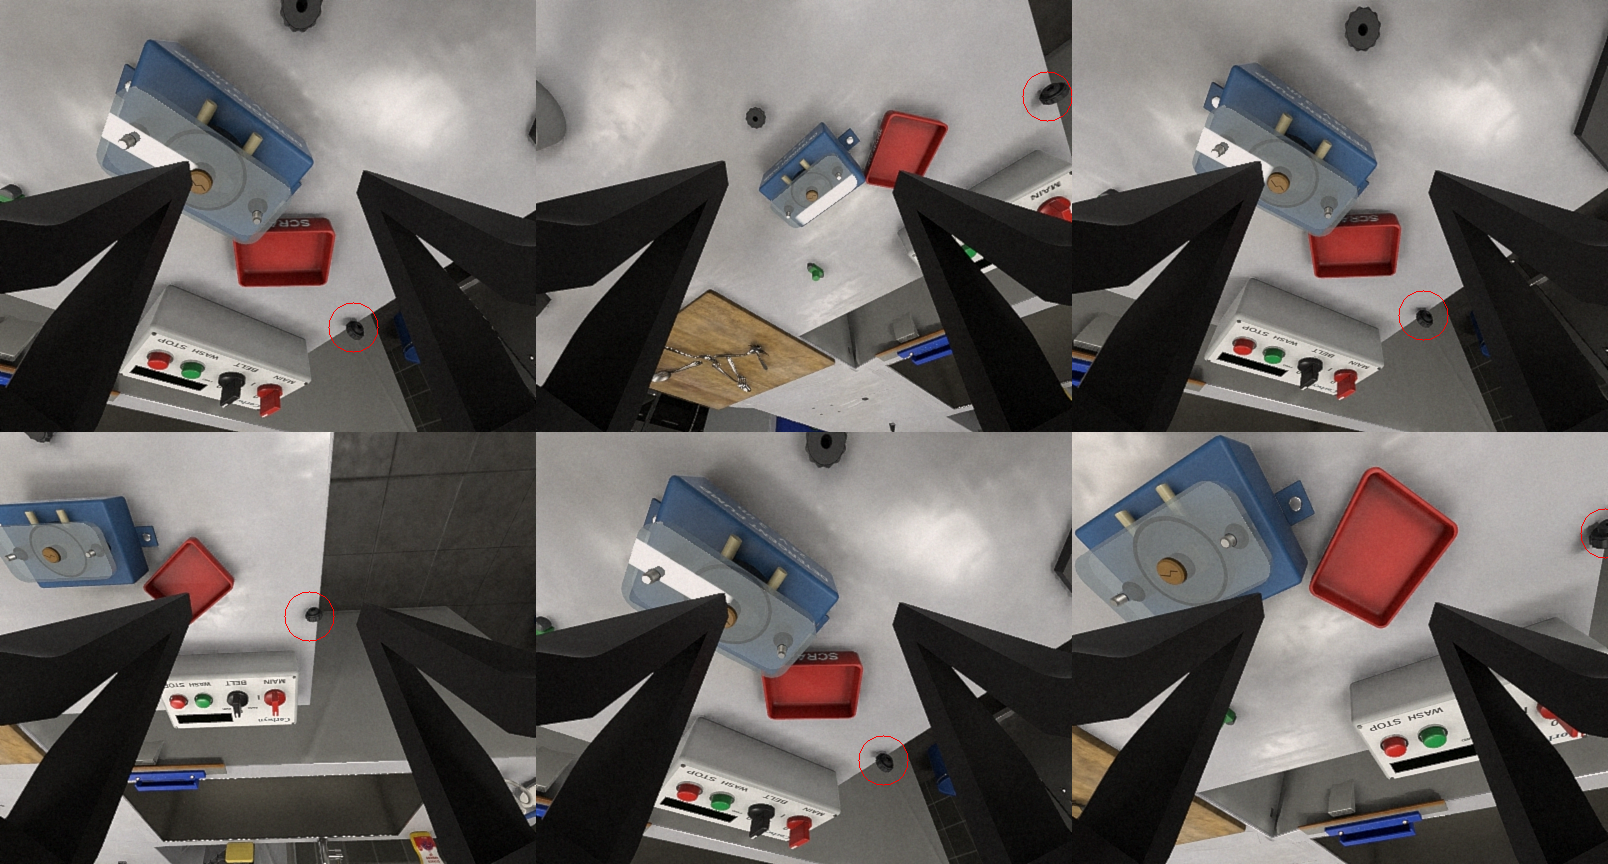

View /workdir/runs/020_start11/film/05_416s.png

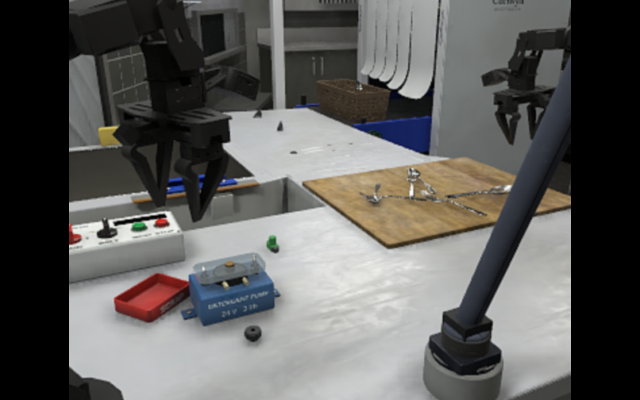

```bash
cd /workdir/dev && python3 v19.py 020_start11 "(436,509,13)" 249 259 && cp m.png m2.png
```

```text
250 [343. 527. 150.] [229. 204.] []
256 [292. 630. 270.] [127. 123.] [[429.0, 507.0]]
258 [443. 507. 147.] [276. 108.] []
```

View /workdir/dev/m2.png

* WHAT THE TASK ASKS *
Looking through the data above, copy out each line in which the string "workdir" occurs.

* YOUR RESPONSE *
View /workdir/runs/020_start11/film/05_416s.png
cd /workdir/dev && python3 v19.py 020_start11 "(436,509,13)" 249 259 && cp m.png m2.png
View /workdir/dev/m2.png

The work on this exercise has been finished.